Following a two-year parliamentary process, the new provisions of the Bank Al-Maghrib statute came into force on July 15. The details.
Bank Al-Maghrib's Bill 40-17 was approved by the Government Council in August 2017 and has passed all stages of the legislative process until its publication in the official bulletin dated July 15, 2019.
The immutability of the wali position, independence from the government, strengthening of the financial health of the central bank, etc. Here is an overview of the major changes introduced in the new Bank Al-Maghrib statutes.
Independence from politics and government
The new statutes give Bank Al-Maghrib greater autonomy in monetary policy. From now on, the Bank defines and conducts monetary policy independently. It sets the price stability target, as the primary objective. A mission that it executes with full transparency in the context of the Government's economic and financial policy.
Bank Al-Maghrib's independence is ensured through the prohibition of receiving or soliciting instructions from the Government or any third party. In addition, the law tightens the system of incompatibilities to eliminate any influence and expressly prohibits Wali, the Chief Executive Officer, the rest of the Board members, as well as all Bank employees from finding themselves in conflict situations. interests.
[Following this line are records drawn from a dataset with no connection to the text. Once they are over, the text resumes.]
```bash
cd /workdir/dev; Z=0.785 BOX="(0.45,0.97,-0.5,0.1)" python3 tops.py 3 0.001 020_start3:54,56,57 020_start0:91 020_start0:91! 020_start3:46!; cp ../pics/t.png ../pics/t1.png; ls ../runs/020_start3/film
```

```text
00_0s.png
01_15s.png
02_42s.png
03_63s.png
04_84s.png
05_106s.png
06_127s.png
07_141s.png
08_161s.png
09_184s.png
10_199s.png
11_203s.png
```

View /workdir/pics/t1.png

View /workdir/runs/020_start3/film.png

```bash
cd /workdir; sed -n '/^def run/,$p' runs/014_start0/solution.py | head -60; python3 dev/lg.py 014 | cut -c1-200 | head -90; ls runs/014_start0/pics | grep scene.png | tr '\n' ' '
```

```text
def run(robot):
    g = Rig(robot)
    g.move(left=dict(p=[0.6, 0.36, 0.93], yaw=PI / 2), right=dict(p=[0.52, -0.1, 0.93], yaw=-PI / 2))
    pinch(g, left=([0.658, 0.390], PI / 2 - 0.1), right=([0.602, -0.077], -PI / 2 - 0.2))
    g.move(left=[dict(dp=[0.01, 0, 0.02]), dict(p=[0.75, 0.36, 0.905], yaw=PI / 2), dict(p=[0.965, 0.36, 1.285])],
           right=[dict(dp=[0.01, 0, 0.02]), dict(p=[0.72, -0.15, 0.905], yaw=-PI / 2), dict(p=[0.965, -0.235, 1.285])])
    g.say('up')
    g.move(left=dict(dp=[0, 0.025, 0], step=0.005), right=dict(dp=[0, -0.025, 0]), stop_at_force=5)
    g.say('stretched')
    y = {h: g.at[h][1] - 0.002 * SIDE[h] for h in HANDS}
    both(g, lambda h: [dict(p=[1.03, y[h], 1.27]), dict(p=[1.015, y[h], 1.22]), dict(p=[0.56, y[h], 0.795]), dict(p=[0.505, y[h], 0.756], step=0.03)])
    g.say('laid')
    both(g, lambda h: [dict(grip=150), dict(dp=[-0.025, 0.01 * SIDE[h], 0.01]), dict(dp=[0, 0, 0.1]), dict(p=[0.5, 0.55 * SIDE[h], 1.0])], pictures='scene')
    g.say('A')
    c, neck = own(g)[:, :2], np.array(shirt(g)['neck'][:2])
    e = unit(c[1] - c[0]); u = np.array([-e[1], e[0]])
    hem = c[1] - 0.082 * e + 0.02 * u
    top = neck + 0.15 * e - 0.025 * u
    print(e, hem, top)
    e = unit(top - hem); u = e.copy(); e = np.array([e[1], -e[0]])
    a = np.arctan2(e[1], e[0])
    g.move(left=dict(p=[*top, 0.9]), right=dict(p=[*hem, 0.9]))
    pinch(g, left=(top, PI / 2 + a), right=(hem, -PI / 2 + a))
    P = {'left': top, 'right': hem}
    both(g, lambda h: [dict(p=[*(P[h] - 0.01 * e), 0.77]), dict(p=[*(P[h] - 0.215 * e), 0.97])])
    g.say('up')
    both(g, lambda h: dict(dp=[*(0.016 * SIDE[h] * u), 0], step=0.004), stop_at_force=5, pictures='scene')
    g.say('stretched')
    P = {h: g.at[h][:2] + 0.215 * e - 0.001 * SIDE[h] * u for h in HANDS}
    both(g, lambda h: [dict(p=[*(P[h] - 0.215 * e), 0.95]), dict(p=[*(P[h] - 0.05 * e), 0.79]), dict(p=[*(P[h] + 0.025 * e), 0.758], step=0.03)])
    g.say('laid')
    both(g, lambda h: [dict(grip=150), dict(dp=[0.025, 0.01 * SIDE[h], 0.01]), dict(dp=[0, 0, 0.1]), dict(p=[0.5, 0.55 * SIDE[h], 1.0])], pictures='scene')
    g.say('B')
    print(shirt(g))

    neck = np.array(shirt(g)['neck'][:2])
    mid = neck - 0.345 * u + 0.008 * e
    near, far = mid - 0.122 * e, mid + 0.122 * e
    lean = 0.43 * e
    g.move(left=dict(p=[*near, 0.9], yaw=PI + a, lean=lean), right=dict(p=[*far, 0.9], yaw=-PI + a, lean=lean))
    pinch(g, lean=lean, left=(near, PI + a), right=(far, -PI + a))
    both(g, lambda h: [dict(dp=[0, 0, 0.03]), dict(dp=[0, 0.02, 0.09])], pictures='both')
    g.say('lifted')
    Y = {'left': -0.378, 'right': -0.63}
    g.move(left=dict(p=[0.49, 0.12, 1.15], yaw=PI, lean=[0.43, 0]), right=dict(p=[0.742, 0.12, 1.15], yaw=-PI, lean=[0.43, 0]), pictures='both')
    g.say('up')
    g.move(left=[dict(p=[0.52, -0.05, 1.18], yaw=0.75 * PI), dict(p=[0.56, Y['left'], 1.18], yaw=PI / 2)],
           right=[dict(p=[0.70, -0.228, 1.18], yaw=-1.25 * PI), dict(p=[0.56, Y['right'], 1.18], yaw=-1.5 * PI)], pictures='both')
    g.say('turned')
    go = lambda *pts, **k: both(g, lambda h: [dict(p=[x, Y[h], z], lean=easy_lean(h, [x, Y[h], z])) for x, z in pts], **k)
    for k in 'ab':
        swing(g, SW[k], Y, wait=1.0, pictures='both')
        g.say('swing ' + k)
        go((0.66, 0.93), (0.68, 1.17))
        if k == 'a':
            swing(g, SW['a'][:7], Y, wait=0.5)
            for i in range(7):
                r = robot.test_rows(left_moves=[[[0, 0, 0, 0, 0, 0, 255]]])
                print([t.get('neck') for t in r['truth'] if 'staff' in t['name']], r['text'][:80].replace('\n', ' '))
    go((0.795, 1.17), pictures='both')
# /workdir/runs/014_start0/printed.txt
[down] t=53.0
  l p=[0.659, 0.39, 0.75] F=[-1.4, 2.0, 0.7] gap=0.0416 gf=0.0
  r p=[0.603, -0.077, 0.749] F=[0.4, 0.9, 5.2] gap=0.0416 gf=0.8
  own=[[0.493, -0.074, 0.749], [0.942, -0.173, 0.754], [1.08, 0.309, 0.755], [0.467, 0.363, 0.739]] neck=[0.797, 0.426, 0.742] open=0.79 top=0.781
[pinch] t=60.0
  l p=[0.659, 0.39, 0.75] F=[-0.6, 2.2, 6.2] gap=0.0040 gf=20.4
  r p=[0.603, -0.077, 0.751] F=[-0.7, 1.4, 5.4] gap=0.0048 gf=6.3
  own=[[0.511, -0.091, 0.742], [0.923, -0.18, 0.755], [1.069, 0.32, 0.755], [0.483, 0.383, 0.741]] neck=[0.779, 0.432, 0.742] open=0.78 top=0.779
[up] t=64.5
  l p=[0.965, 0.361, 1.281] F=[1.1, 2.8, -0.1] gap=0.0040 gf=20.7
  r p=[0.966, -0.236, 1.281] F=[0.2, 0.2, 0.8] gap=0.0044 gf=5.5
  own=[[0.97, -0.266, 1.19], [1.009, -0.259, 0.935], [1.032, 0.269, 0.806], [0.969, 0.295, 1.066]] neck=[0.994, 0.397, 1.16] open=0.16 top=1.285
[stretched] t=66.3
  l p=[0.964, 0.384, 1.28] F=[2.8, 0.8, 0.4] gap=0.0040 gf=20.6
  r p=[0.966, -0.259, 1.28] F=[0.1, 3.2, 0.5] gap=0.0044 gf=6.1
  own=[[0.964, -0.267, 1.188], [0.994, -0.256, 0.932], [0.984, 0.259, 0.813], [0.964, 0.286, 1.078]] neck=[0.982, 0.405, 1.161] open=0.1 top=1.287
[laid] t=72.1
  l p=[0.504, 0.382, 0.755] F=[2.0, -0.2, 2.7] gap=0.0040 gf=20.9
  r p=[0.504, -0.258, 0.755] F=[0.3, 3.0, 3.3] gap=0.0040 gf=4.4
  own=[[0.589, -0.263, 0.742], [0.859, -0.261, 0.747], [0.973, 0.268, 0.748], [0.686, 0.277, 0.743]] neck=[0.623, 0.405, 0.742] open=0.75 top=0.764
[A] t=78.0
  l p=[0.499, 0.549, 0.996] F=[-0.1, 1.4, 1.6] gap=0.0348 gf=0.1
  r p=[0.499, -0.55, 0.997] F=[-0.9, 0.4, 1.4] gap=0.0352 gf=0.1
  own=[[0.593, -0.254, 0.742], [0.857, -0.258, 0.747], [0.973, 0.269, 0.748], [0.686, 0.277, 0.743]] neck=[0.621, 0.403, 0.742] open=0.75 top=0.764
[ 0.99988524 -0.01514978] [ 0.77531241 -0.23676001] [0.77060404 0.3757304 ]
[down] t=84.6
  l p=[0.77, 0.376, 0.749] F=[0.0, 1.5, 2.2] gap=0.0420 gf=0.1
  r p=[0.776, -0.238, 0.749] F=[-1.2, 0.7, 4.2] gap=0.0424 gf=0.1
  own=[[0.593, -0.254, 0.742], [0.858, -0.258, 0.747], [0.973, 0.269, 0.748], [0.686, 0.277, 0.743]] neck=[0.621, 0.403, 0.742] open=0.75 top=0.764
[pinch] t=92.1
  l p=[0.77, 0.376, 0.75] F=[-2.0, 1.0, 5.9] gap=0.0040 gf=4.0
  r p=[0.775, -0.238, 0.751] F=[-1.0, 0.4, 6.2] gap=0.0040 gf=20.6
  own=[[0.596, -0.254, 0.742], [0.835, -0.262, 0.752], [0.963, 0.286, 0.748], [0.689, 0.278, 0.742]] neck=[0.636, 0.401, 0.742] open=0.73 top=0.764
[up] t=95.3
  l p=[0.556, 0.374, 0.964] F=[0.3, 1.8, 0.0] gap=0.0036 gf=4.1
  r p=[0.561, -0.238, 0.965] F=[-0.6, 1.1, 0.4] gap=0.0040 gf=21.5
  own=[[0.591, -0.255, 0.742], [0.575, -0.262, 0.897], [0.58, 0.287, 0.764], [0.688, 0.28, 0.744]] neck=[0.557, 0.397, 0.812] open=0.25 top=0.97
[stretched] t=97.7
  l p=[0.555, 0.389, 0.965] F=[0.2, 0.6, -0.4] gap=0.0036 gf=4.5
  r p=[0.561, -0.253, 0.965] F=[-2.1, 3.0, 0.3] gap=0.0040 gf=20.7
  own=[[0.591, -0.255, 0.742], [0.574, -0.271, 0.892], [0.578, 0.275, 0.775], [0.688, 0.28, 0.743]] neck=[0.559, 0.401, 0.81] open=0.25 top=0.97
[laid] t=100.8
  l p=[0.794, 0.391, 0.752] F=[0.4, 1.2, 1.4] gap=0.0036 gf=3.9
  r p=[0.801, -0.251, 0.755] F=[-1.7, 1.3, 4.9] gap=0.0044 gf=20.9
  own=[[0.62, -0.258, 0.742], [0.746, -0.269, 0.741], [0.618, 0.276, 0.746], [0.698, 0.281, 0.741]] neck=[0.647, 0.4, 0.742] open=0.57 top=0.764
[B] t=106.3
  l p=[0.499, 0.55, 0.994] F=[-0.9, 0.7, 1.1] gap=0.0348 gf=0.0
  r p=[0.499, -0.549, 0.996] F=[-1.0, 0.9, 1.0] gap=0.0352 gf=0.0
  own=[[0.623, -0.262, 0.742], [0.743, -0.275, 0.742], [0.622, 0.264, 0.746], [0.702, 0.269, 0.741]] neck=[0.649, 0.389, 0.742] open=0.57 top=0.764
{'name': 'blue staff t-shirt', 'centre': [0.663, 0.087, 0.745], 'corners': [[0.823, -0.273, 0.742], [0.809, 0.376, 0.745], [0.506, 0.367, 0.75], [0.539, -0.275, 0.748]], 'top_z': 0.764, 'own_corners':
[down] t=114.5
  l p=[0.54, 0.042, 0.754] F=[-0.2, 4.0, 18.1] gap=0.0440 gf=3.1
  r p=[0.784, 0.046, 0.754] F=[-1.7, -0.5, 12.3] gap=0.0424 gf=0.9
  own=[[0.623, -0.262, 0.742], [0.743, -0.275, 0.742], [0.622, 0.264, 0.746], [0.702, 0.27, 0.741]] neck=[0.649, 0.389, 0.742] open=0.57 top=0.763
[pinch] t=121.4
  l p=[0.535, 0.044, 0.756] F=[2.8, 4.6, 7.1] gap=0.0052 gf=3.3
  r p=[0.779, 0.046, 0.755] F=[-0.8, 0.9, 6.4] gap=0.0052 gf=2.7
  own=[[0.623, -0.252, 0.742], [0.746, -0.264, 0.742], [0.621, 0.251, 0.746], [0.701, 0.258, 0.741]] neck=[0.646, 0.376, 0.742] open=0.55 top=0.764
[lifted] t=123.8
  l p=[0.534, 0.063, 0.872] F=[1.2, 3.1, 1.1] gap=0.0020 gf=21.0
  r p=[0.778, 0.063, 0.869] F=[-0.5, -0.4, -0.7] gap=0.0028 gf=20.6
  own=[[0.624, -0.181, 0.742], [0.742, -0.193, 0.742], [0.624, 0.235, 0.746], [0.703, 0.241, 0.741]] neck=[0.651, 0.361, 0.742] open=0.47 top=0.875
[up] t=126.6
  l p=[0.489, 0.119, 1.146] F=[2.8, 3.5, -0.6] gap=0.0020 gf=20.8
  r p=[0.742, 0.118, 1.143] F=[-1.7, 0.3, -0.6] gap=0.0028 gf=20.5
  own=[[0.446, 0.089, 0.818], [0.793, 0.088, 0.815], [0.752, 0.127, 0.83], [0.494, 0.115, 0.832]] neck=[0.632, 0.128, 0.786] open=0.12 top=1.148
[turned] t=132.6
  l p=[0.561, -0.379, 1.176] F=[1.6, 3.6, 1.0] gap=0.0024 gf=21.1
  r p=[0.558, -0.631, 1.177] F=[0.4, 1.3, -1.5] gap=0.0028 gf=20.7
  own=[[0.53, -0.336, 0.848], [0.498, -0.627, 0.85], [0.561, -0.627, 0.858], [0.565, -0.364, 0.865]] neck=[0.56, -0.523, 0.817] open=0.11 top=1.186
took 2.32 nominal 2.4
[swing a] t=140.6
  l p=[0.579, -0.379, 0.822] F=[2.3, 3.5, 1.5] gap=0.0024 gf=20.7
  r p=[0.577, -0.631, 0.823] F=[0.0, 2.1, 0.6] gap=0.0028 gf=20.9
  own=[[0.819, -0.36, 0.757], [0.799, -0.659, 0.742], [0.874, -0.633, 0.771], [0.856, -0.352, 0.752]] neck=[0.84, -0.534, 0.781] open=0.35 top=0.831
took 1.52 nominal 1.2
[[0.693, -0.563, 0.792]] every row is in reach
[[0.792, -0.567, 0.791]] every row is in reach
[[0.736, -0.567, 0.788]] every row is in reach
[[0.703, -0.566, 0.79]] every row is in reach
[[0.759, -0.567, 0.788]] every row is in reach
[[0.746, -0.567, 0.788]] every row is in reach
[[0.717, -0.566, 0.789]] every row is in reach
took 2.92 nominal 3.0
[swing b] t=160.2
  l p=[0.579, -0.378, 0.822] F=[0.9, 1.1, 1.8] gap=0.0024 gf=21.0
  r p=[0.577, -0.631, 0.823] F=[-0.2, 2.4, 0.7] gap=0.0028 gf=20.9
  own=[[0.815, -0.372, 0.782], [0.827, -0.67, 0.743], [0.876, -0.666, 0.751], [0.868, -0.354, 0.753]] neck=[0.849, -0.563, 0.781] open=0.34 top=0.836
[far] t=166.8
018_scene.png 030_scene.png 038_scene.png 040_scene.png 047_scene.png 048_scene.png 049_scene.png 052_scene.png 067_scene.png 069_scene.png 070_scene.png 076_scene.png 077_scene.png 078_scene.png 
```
In addition to strengthening its prerogatives in defining monetary policy, the Central Bank is given the task of implementing the exchange rate policy, as part of the exchange rate, and to act upfront by giving his opinion on the guidelines set by the government in this regard.
As part of its mission to hold and manage the country's foreign exchange reserves, Bank Al-Maghrib is empowered to mobilize them in support of the value of the dirham.
The Central Bank adapts the monetary policy instruments to the specificities of the new players that are participating banks.
In addition, it is entitled to request and receive, from any person or body, all the information and statistical data necessary for its analytical work.
In addition to its core tasks (issuing banknotes and coins, defining and implementing monetary policy, managing foreign exchange reserves, overseeing the banking system, etc.), the Bank is given new responsibilities.
Bank Al-Maghrib is expressly committed to contributing to the country's financial stability. She sits on the systematic coordination and oversight committee set up by banking law, can take any action in this regard, including the provision of emergency cash and the possibility of taking part in credit institutions in a context of systemic risk management and banking crisis resolution.
The Bank may also propose any other measures to maintain financial stability. The new provisions of the law also ensure efficiency in the decision-making process in crisis management.
In addition, the Central Bank is established as a licensing authority for the exercise of the processing (sorting and recycling) of the trust money entrusted to private operators and remains also vested with the mission to control the entire currency. chain.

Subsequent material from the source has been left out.